It’s been about 2.5 months since my last post. We’ve had a pretty major happening in our nuclear family, which I’m still deciding whether to talk about. Also, I have been INSANELY busy. Every morning I wake up feeling hungover without the good part! Then there’s Paris. I am not going to go into that because this is not what this blog is about. It’s about recognising little mercies, artistry and beauty, something the world sorely needs.

Therefore I am going to give a big shout out to art in all its myriad forms, good and bad. Appreciating art is not about being snooty, turtle-neck adorned, squinting know-it-alls who use the words “minimal”, “je ne sais quoi” and “composition”. It’s about being moved. It’s about human expression. It’s about being transported away from and into the depths of what it means to be human and to live on this earth. Before I float away on my cloud of existentialism, let me introduce the inimitable Hervé Tullet’s The Game of Sculpture.

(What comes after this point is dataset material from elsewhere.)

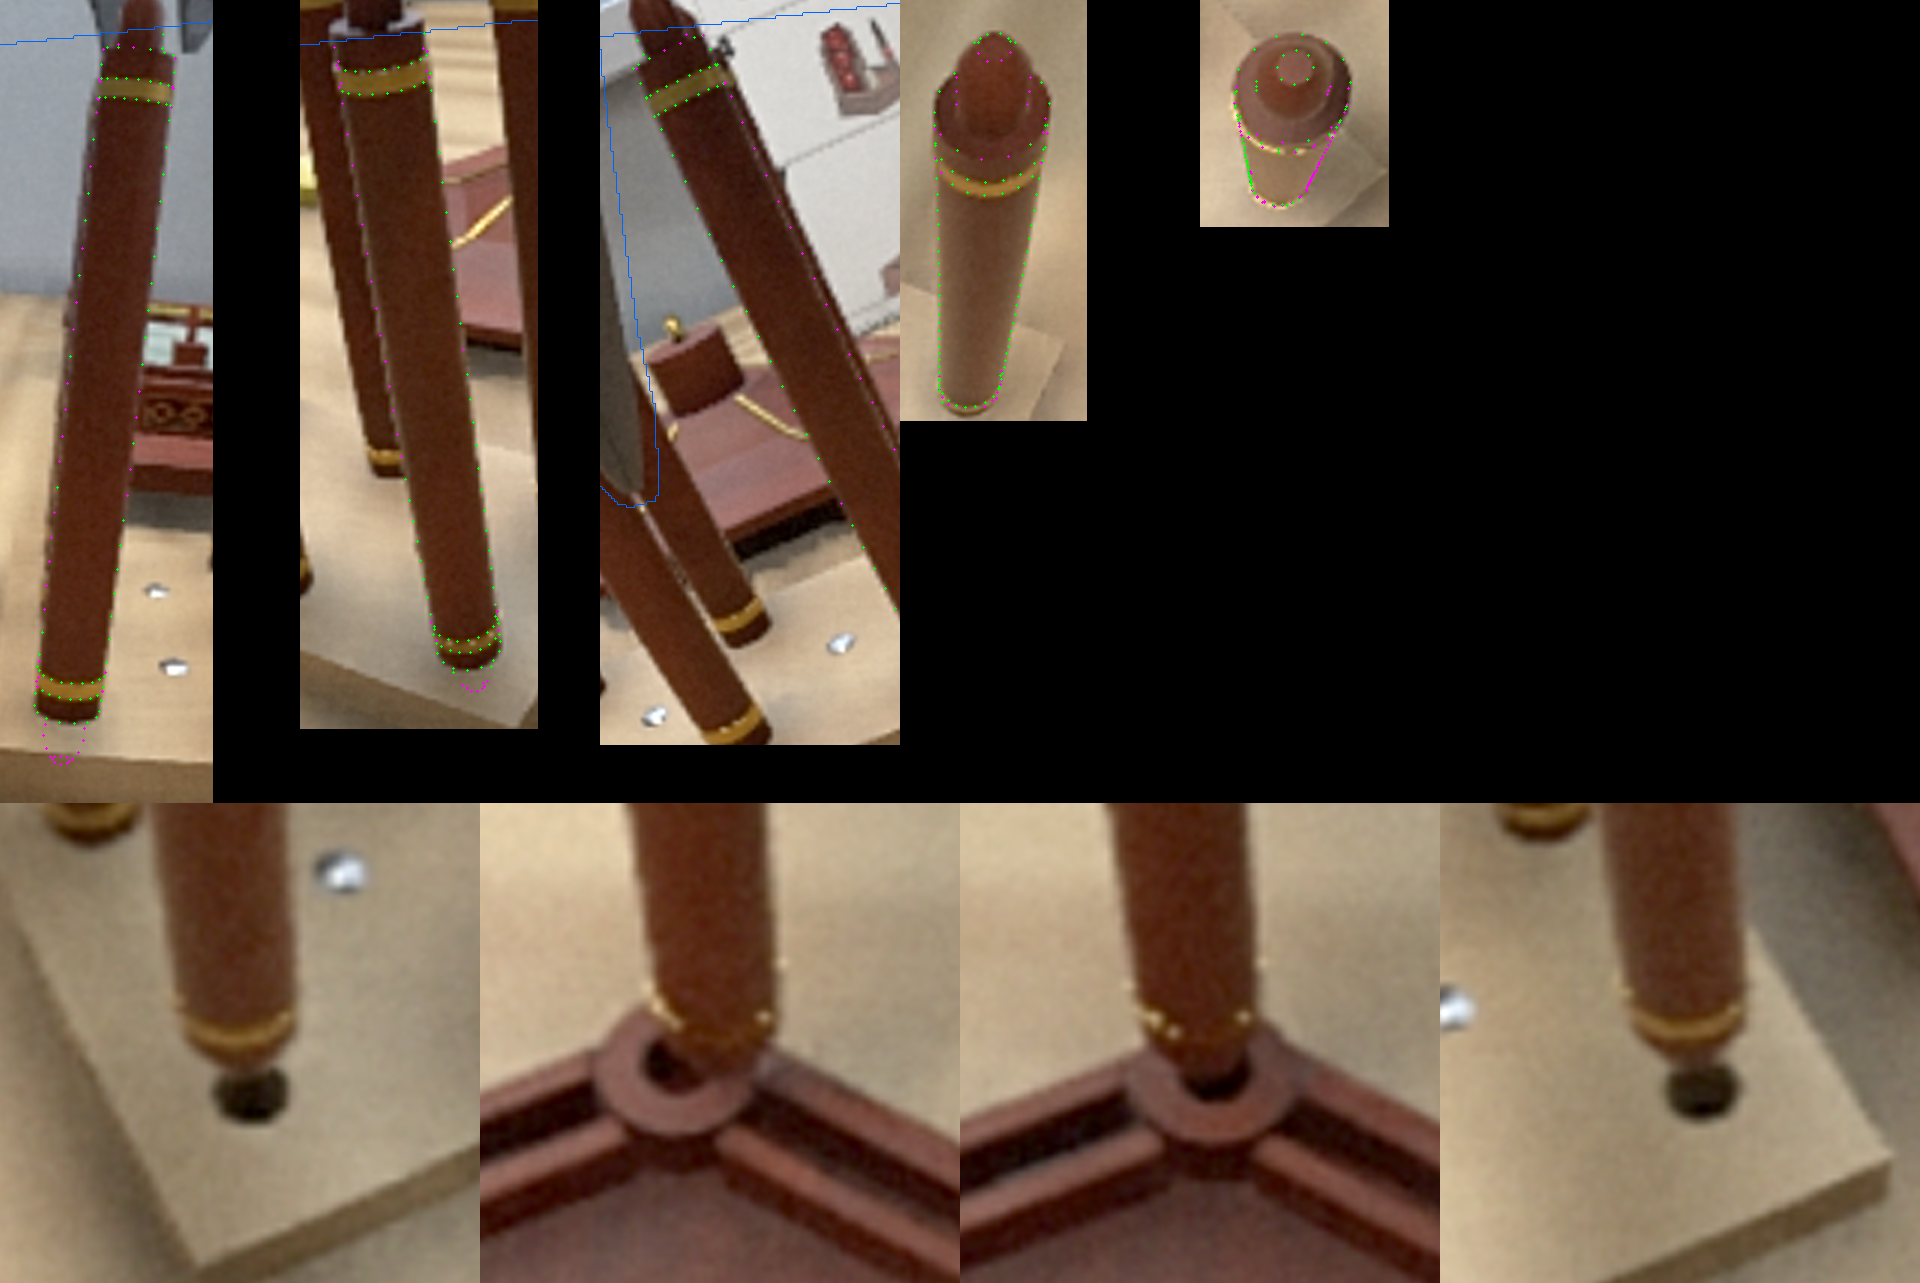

I am a strong believer in instilling a love for the arts from diaper stage. No matter if the child prefers eating the paint than looking at it, or joining in the modern interpretive dance with gusto. We’ve been dragging Iris to museums since she was a few months old; taking her to live performances; and my favourite children’s event of the year in Perth is the Awesome Festival, an arts festival for kids. Being able to appreciate the arts just makes life so much more interesting and filled with loveliness. It really helps to remind all of us, but especially mini people, that human beings are capable of creating beauty and not just of destruction.

Published by the pinnacle of arty farty publishing, Phaidon, The Game of Sculpture is not a book in the traditional sense. It teaches colours, shapes AND physics! All without words so kids can get into it all by themselves! And you know what, I don’t think there’s any shame in us adults, sitting quietly, trying to create something pretty, even if meaningless, from time to time.

the game of sculpture

It comes as a long fold out cardboard with pop out pieces and a sleeve.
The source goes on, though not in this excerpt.